本書は、そのような問題意識から、7つの国境の島を取り上げ、それを発見した日本人が、いかなる意図のもとに、いかなる努力を重ねてその島に足跡を残したのか、そして、いかなる経過でその島が日本領となったのかを、有名無名の人物を通して、分かりやすく興味深い物語として綴ったものである。先人が後世の私たちに残してくれた大切な宝を、次の世代に引き継ぎたい。
推薦文
みんなでこの国を守るという「あたりまえ」を共有しよう - 石原 慎太郎
「みんなでこの国を守りましょう」-これは「東京都尖閣諸島寄付金」を寄せてくださった方々へ、私がお送りしたお礼状の一節である。日本の国土は日本人の手で守る。当たり前のことである。にもかかわらず、なぜかこの国では、その「当たり前のこと」がおろそかにされてきた。
本書は、国境の島々を発見し、開拓し、占有してきた先人たちの足跡を丹念にたどった力作である。それゆえ日本の直面する領土問題が平易に理解できる。だが、何よりも「みんなでこの国を守る」という「当たり前のこと」を、日本人が共有する一助となることを期待したい。
出版社/発行
祥伝社/2012年8月1日
著者
藤岡信勝 (ふじおか のぶかつ)
昭和18(1943)年、北海道生まれ。北海道大学教育学部卒、同大大学院教育学研究科博士課程単位取得。北海道教育大学助教授、東京大学教育学部教授などを経て、現在、拓殖大学客員教授。戦後の歴史教育を根底から見直す。「自由主義史観研究会」を組織し、ベストセラー『教科書が教えない歴史』1~4(扶桑社)をまとめる。

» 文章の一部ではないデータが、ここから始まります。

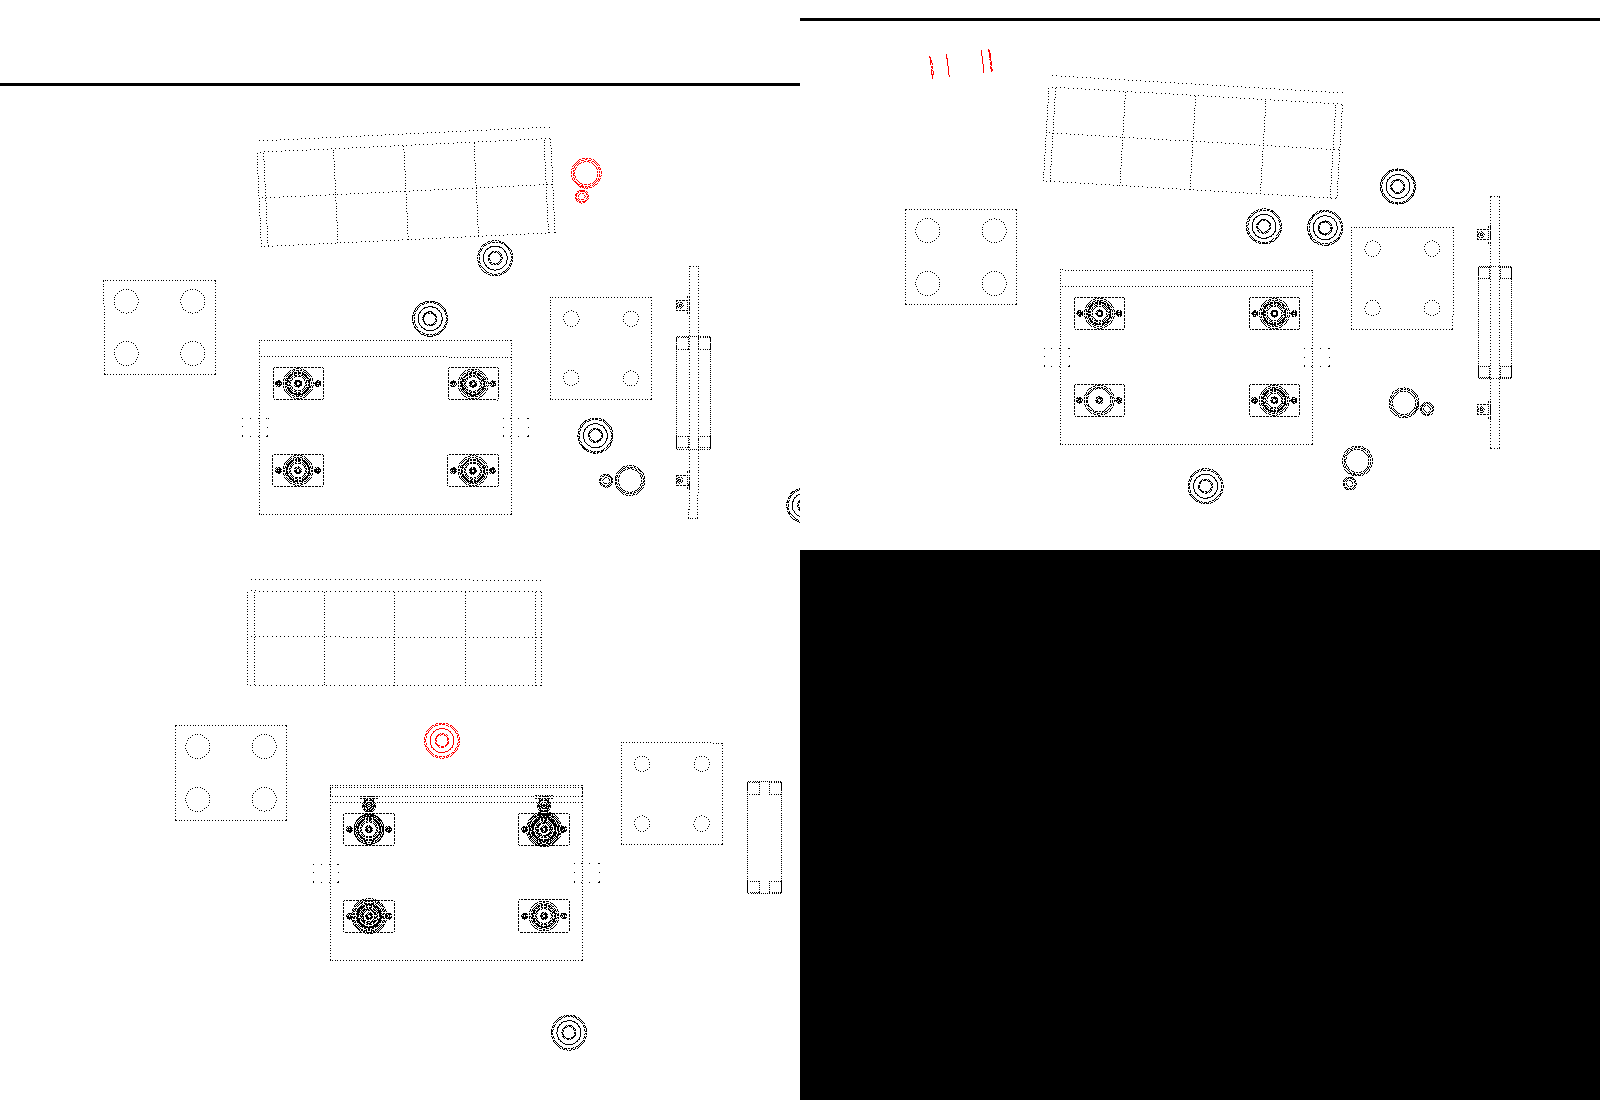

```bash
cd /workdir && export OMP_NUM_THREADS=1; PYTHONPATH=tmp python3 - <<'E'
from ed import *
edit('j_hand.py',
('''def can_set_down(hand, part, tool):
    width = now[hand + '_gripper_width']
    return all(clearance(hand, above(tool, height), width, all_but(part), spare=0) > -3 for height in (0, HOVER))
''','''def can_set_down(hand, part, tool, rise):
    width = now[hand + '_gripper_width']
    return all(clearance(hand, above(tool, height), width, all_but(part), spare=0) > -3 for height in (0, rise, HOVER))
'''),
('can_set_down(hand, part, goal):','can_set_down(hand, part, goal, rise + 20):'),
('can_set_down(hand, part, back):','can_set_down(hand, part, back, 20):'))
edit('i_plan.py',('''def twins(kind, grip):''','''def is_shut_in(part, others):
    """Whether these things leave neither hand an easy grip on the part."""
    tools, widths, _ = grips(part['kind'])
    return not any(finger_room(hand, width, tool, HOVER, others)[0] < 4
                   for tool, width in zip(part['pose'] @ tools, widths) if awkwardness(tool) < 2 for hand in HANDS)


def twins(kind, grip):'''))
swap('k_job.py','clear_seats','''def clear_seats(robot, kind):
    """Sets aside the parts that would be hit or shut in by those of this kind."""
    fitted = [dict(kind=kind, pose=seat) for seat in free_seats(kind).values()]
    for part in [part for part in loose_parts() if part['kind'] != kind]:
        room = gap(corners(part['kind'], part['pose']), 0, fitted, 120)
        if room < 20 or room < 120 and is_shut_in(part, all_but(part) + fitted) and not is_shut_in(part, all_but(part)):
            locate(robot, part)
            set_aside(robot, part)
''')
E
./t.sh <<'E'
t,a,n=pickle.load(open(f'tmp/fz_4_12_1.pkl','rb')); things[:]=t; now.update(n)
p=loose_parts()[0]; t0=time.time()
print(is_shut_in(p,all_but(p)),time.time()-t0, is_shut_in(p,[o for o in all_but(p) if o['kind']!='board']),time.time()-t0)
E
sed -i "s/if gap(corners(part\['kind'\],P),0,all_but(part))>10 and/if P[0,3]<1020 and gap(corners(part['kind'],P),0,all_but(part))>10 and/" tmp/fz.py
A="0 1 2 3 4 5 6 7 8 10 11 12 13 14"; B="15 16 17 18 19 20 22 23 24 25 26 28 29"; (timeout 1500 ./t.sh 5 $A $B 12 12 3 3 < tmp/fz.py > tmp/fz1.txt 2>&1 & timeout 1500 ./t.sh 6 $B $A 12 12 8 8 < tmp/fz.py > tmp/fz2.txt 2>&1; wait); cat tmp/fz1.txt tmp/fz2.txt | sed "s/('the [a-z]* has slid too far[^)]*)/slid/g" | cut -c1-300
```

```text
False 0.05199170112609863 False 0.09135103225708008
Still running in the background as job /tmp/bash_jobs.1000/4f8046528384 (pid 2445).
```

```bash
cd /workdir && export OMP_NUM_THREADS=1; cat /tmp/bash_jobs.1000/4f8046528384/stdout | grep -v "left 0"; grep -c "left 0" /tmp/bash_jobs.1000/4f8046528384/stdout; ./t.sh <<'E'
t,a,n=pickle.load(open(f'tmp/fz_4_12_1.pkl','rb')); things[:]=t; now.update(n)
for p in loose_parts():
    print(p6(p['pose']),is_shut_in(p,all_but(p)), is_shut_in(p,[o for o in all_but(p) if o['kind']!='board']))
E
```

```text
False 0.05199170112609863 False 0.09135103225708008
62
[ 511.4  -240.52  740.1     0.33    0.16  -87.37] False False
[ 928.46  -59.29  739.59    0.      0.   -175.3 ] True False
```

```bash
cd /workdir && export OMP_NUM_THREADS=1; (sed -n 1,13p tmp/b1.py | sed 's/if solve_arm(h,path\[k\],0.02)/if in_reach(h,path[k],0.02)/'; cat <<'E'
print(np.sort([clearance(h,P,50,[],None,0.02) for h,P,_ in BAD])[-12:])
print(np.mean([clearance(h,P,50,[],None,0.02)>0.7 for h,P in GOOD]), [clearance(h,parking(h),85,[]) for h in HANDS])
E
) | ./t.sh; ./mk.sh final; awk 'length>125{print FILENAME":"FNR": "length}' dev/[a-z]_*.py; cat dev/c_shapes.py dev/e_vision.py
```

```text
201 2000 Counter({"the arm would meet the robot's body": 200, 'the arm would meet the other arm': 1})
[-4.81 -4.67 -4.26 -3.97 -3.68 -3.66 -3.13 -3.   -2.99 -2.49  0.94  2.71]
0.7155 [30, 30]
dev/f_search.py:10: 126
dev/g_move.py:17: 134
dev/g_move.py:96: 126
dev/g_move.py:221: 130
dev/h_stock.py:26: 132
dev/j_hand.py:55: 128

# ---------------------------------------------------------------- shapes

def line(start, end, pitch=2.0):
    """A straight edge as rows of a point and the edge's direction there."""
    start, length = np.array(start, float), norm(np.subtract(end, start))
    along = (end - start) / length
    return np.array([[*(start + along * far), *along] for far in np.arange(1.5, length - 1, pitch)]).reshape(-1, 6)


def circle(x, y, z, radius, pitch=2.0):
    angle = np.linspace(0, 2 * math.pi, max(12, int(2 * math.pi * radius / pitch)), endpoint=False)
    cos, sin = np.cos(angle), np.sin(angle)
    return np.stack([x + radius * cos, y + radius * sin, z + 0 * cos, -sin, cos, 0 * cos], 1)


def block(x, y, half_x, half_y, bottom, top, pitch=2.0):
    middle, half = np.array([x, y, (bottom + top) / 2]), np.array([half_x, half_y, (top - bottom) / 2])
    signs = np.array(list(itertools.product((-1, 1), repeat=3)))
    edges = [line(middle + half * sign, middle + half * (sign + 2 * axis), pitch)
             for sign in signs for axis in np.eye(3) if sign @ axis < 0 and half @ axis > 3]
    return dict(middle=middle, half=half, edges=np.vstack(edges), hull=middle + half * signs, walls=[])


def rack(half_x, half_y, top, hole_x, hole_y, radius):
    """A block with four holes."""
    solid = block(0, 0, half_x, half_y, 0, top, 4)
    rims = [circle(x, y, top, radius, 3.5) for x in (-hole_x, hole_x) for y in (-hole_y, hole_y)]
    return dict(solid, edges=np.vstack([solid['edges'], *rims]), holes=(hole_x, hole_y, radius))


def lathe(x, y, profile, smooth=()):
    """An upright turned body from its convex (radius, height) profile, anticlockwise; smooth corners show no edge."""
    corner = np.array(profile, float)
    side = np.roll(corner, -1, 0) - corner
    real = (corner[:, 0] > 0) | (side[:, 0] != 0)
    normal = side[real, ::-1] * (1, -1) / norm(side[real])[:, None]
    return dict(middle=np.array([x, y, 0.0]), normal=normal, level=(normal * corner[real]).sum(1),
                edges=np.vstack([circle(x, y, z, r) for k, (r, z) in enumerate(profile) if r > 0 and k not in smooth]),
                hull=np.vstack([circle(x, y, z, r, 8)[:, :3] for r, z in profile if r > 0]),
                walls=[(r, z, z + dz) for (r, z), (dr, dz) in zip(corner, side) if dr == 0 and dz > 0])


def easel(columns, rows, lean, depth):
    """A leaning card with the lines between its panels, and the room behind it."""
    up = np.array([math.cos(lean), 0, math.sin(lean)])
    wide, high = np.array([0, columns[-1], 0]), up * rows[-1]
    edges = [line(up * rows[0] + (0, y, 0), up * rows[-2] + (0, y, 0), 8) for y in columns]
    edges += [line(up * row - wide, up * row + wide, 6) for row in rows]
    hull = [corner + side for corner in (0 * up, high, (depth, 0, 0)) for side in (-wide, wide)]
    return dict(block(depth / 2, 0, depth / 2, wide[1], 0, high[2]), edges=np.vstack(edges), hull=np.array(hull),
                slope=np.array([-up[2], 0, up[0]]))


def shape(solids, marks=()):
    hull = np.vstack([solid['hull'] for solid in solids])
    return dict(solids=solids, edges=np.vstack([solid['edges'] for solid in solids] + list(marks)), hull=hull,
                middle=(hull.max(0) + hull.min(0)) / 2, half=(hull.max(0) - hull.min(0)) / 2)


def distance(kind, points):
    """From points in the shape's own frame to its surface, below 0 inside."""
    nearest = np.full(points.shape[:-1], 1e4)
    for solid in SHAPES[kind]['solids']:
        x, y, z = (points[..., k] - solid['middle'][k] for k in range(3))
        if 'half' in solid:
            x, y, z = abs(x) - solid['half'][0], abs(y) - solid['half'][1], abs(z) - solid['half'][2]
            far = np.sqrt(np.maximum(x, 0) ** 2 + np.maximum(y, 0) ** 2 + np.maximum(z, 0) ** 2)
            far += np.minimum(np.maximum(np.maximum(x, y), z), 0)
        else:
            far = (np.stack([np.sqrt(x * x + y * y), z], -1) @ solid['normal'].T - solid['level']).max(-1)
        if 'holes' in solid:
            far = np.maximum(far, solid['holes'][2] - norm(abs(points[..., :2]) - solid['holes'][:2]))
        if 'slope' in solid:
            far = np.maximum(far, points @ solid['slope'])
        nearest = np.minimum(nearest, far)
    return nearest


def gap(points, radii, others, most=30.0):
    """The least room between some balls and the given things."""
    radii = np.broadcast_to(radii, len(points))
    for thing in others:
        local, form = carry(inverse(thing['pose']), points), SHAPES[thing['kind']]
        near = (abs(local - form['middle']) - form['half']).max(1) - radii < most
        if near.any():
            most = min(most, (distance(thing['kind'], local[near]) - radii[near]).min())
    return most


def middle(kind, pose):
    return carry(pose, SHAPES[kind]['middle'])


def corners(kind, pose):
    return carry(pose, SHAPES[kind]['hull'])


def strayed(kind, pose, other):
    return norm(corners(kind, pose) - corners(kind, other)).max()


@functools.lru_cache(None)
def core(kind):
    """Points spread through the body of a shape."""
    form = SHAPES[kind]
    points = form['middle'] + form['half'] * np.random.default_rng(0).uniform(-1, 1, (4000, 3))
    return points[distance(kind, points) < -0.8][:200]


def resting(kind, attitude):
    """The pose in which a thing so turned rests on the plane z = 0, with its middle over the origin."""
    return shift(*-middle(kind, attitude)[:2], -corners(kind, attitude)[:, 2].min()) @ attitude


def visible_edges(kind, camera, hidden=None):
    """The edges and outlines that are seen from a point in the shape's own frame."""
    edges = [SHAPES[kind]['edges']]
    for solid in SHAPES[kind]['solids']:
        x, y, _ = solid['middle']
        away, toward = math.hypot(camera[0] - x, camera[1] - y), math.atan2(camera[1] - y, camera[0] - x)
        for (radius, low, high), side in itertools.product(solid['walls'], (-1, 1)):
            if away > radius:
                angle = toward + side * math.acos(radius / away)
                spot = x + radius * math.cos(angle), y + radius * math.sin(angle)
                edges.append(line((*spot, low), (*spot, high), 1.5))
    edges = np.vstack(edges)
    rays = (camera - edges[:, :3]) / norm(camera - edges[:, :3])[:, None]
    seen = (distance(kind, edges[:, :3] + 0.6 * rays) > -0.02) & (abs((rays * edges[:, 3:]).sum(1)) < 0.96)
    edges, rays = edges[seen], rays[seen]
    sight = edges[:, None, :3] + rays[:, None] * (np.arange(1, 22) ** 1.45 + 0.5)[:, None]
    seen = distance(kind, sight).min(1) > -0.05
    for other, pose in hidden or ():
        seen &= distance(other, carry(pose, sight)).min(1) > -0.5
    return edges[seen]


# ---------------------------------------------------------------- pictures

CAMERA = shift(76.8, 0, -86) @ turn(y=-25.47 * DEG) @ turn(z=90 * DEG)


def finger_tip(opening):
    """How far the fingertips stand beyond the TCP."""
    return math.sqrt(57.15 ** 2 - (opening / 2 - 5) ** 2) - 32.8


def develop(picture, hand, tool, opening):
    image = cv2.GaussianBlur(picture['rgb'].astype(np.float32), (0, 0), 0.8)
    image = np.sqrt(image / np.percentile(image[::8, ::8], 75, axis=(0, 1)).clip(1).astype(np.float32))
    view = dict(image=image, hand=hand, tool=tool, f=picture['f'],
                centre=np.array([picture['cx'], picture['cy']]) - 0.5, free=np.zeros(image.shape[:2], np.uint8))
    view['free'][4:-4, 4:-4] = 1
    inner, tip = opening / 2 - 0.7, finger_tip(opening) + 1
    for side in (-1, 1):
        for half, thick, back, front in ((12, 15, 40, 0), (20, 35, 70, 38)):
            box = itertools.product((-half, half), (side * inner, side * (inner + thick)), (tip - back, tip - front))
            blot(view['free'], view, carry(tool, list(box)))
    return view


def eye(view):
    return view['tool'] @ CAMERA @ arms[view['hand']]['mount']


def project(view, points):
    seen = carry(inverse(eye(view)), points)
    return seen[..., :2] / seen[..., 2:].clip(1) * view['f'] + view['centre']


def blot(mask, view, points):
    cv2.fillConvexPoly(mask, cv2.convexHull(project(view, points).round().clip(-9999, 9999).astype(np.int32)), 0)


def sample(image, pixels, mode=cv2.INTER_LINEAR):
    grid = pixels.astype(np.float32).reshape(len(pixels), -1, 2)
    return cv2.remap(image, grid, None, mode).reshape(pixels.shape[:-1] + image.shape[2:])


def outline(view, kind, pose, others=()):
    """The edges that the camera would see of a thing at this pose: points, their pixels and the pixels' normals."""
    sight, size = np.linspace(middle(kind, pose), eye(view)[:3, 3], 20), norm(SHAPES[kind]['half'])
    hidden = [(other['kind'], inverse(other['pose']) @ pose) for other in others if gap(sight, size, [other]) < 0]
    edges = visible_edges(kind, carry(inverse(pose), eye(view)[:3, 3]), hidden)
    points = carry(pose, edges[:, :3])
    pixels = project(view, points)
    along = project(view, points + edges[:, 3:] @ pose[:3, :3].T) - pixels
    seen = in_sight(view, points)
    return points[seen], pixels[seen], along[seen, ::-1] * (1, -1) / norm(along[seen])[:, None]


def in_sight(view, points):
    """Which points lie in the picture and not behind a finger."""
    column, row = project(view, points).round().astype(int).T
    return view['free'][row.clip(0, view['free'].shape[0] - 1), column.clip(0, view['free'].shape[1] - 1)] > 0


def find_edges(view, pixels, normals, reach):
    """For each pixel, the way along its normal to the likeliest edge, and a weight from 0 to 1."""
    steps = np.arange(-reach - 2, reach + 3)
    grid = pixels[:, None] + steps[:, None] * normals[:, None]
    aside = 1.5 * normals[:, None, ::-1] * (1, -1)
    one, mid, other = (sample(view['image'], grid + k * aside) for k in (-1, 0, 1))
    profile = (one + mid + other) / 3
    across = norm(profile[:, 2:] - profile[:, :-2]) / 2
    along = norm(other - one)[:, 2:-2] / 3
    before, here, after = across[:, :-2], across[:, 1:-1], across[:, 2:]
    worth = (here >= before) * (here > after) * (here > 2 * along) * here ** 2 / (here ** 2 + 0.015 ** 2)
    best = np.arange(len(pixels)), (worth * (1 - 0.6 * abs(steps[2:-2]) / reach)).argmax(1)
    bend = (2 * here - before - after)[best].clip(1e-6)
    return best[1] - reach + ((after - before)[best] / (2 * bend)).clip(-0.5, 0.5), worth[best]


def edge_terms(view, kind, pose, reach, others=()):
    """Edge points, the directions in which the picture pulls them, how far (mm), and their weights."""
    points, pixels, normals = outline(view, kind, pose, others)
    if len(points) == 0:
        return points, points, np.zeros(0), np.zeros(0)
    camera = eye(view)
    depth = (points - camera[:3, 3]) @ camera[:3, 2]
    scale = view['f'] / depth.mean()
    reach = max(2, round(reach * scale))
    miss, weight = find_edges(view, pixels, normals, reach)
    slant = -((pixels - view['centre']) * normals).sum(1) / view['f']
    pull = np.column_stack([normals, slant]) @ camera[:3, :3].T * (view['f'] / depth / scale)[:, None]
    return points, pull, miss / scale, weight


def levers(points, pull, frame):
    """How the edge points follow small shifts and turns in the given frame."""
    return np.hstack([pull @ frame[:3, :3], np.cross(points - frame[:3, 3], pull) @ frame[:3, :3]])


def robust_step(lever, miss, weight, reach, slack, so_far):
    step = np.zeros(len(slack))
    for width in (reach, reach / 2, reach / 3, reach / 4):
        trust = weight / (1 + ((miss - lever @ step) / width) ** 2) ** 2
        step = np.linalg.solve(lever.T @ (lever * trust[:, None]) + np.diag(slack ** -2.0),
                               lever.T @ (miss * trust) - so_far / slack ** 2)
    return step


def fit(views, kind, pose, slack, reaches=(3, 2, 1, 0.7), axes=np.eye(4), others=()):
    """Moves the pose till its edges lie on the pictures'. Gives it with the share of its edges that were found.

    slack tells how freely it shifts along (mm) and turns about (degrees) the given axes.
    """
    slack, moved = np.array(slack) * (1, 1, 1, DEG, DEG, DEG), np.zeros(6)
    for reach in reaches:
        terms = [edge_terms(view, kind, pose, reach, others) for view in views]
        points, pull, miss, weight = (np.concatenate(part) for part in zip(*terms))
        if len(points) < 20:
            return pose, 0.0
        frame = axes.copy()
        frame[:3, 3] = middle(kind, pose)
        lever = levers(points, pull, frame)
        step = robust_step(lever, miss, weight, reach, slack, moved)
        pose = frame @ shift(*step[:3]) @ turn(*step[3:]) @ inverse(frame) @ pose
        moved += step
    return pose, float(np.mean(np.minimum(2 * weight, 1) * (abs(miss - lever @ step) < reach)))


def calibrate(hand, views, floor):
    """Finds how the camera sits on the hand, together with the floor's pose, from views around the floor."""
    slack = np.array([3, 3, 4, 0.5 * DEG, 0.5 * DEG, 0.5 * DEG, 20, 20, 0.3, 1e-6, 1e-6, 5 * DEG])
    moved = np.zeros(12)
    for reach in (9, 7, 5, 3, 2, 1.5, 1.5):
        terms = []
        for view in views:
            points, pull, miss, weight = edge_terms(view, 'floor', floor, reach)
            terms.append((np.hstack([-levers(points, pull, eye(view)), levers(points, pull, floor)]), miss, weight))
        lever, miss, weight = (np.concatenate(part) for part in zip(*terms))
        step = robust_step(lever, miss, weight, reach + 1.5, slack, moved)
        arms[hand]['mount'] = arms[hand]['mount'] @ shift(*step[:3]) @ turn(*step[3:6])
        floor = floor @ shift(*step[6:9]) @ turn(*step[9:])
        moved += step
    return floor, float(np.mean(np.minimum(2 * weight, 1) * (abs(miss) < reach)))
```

第21回正論大賞受賞。
著書に『近現代史教育の改革』(明治図書)、『汚辱の近現代史』、『呪縛の近現代史』以上、(徳間書店)、『「自虐史観」の病理』(文藝春秋)、『教科書採択の真相』(PHP新書)など、共著に『国民の油断』(PHP研究所)、『「ザ・レイプ・オブ・南京」の研究』(祥伝社)など。